The defendant organisation had a duty, under section 28 of the Wildlife and Countryside Act 1981, as part of its nature conservation function, to identify SSSIs. It considered that the sea defence barriers compromised the scientific value of the site by impeding access to the cliff face and encouraging growth of vegetation. In 2005, the defendant decided to protect the site by enlarging the SSSI to include an area of up to 225m on the landward side of the cliffs. This area included the claimant’s property. The claimant was notified of the designation and informed that any maintenance and repair of the sea defence would require the defendant’s consent, which it declined to give.

The claimant sought judicial review of the defendant’s decision to notify and confirm that part of the site that comprised approximately 1km of the 12km stretch of coastline within the SSSI. There was no challenge to the validity of the SSSI that applied to the remaining site. The local authority attended the hearing as an interested party to support the claimant’s application.

The claimant contended that: (i) the defendant had acted ultra vires in designating the disputed land as an SSSI since, inter alia, leaving the cliffs to erode by the unrestrained operation of natural processes was not nature conservation; and (ii) the decision was invalid since the defendant had failed to undertake an appropriate assessment of the implications of the SSSI as a “plan or project” within article 6(3) of Council Directive 92/43/EEC (the Habitats Directive) on a special protection area (SPA) covered by Council Directive 79/409/EEC (the Birds Directive) and the Conservation (Natural Habitats etc) Regulations 1994.

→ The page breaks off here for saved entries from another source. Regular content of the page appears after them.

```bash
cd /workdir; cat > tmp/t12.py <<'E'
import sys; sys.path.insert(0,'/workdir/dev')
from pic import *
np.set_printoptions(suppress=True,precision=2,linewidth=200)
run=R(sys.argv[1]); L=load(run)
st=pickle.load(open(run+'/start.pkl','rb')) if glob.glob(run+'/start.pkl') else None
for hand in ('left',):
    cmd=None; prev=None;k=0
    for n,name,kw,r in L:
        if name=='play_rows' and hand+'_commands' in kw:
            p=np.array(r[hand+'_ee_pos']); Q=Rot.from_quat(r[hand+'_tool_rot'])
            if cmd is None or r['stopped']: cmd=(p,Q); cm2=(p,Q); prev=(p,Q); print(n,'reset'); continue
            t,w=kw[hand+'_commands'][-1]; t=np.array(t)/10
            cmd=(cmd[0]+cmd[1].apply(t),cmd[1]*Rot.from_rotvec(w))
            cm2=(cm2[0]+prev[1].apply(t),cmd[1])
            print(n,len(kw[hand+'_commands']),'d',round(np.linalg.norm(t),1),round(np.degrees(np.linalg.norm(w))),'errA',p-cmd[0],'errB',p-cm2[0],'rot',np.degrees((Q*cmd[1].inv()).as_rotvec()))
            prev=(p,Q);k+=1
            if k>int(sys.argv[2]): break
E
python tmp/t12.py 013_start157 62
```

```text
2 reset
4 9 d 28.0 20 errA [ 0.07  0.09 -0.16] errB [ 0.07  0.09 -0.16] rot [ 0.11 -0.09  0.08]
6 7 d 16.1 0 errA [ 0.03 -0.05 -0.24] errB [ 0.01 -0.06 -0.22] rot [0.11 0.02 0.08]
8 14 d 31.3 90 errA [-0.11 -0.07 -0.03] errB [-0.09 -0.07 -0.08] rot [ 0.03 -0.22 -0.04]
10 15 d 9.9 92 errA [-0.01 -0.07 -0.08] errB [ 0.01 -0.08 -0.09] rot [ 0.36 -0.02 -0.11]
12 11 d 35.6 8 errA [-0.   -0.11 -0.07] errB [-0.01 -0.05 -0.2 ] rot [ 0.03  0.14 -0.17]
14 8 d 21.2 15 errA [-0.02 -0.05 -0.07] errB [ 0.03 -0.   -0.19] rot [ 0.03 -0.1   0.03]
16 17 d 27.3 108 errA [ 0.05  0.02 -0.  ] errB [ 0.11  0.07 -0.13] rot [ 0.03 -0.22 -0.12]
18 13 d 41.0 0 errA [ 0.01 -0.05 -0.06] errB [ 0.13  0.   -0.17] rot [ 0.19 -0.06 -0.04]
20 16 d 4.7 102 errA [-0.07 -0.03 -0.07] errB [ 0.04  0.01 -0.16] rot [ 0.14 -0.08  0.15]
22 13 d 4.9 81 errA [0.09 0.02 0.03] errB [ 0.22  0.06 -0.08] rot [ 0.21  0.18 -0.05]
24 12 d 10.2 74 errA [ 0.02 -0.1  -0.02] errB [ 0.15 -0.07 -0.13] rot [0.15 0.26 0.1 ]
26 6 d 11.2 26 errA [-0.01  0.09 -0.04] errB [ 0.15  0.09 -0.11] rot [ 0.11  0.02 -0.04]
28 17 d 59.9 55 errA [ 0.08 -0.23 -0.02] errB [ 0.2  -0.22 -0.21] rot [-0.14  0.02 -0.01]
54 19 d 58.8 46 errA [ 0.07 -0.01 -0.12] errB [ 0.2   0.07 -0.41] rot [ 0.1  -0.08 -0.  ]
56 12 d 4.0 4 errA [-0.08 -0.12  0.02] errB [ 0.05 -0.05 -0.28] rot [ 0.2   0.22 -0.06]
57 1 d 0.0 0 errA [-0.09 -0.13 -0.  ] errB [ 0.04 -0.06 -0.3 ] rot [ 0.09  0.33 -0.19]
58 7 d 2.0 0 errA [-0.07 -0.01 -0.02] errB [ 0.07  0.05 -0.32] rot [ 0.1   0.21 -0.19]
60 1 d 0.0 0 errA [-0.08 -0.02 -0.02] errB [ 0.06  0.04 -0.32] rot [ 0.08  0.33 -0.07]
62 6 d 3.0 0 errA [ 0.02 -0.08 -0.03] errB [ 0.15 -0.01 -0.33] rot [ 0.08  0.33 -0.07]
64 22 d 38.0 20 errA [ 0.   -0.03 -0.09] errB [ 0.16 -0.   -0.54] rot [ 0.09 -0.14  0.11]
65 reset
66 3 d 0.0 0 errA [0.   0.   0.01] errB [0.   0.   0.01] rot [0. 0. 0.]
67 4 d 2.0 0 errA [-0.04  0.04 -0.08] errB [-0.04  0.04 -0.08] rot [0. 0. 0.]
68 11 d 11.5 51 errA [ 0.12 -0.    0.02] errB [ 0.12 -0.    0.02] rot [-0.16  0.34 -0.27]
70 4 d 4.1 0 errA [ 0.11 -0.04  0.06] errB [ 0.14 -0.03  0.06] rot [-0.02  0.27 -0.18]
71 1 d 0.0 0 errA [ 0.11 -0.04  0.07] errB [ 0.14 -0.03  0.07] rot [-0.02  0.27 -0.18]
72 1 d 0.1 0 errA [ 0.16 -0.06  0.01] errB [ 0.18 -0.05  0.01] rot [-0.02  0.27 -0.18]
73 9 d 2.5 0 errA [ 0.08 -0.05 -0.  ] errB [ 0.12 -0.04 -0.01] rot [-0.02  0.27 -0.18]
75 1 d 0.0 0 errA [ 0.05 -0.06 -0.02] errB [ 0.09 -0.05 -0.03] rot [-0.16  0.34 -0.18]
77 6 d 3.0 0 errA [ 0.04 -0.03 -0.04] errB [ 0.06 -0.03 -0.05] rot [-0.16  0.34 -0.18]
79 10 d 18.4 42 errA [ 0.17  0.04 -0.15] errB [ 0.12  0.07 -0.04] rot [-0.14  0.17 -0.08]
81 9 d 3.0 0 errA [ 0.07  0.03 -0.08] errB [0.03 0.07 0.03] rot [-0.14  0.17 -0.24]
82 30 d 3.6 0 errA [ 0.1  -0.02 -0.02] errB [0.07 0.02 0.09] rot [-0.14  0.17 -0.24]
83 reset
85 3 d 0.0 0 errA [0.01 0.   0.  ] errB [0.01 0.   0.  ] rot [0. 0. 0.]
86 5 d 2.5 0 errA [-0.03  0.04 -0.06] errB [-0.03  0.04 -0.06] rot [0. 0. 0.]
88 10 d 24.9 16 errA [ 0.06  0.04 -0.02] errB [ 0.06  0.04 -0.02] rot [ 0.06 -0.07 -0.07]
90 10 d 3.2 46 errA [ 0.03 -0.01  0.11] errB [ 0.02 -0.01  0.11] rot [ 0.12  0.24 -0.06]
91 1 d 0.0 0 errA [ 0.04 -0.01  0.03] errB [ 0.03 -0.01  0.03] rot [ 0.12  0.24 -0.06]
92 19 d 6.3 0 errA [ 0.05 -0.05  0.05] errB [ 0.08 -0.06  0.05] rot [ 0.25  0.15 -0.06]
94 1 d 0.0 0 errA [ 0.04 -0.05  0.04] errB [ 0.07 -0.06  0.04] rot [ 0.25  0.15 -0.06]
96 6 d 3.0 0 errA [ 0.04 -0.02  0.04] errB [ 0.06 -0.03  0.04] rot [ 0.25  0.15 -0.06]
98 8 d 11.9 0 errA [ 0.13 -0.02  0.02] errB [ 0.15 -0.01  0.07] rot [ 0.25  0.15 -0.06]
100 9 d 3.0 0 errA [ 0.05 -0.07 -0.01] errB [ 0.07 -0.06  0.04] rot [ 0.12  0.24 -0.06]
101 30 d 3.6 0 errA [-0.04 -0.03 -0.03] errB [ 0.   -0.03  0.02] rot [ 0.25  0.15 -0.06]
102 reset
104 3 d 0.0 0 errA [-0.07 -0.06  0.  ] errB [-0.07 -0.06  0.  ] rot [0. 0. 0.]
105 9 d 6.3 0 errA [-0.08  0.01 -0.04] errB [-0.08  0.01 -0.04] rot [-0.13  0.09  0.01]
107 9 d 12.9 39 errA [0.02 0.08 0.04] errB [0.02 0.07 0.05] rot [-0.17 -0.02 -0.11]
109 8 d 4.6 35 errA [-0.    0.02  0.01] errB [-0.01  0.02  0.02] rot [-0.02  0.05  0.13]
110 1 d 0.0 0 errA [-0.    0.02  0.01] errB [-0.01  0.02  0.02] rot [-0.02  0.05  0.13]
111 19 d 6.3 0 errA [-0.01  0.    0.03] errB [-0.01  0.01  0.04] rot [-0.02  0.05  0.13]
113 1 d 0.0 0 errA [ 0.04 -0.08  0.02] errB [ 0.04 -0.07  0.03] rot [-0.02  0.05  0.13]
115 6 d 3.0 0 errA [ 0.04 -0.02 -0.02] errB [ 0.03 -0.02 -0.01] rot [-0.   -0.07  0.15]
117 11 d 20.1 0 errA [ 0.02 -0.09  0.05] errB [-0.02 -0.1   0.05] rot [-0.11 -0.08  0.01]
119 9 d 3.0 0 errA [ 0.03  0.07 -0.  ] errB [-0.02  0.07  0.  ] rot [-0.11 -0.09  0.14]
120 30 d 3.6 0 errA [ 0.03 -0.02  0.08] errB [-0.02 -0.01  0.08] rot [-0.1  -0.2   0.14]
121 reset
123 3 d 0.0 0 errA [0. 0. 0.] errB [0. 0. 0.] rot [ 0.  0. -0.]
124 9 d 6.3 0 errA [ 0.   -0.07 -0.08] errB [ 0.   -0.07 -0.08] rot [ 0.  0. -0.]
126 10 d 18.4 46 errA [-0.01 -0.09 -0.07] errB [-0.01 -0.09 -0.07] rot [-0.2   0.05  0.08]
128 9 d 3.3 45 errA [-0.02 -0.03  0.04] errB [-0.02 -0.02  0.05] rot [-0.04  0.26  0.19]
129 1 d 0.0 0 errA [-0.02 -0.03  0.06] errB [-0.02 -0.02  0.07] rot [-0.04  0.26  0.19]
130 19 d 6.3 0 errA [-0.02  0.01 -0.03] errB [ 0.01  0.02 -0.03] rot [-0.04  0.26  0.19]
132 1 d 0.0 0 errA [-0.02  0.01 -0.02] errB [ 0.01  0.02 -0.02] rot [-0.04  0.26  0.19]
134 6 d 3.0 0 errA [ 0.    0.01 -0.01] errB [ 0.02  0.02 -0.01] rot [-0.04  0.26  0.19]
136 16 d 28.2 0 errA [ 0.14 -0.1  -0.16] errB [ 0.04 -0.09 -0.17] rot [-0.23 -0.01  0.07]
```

Held: The claim was allowed in part.

(1) The notification and subsequent confirmation of the SSSI as it applied to the disputed area was not ultra vires. Conservation was a dynamic concept that could involve keeping things as they were, but did not necessarily do so. It might also involve allowing natural processes to take their course, as in the case of erosion by a river, climatic forces, or the sea, and similar considerations would apply when the area of land in question was of special interest by reason of its flora or fauna: R (on the application of Aggregate Industries UK Ltd) v English Nature [2002] EWHC 908; [2003] Env LR 3 and R (on the application of Fisher) v English Nature [2004] EWCA Civ 663; [2004] 3 PLR 98 considered.

(2) To the extent that the notification and confirmation of the SSSI included a formal statement of an intended course of future action it was a “plan” within the meaning of article 6(3) of the Habitats Directive. As such, article 6(3) required it to be subject to an appropriate assessment of its implications for the SPA in view of that site’s conservation objectives. That did not take place. Accordingly, on the evidence, the risk of a significant effect on the SPA’s conservation objectives could not be objectively excluded: Landelijke Vereniging tot Behoud van de Waddenzee v Staatssecretaris van Landbouw, Natuurbeheer en Visserij (C127/02) [2005] All ER (EC) 353 considered.

Moreover, the court was not entitled retrospectively to dispense with the requirement of an appropriate environmental assessment on the ground that the outcome would have been the same: Berkeley v Secretary of State for the Environment [2001] 2 AC 603 considered.

Gregory Jones and James Neill (instructed by Parkinson Wright, of Evesham) appeared for the claimant; John Howell QC and Jane Collier (instructed by Browne Jacobson, of Nottingham) appeared for the defendant; Christopher Balogh (instructed by the legal department of Waveney District Council) appeared for the interested party.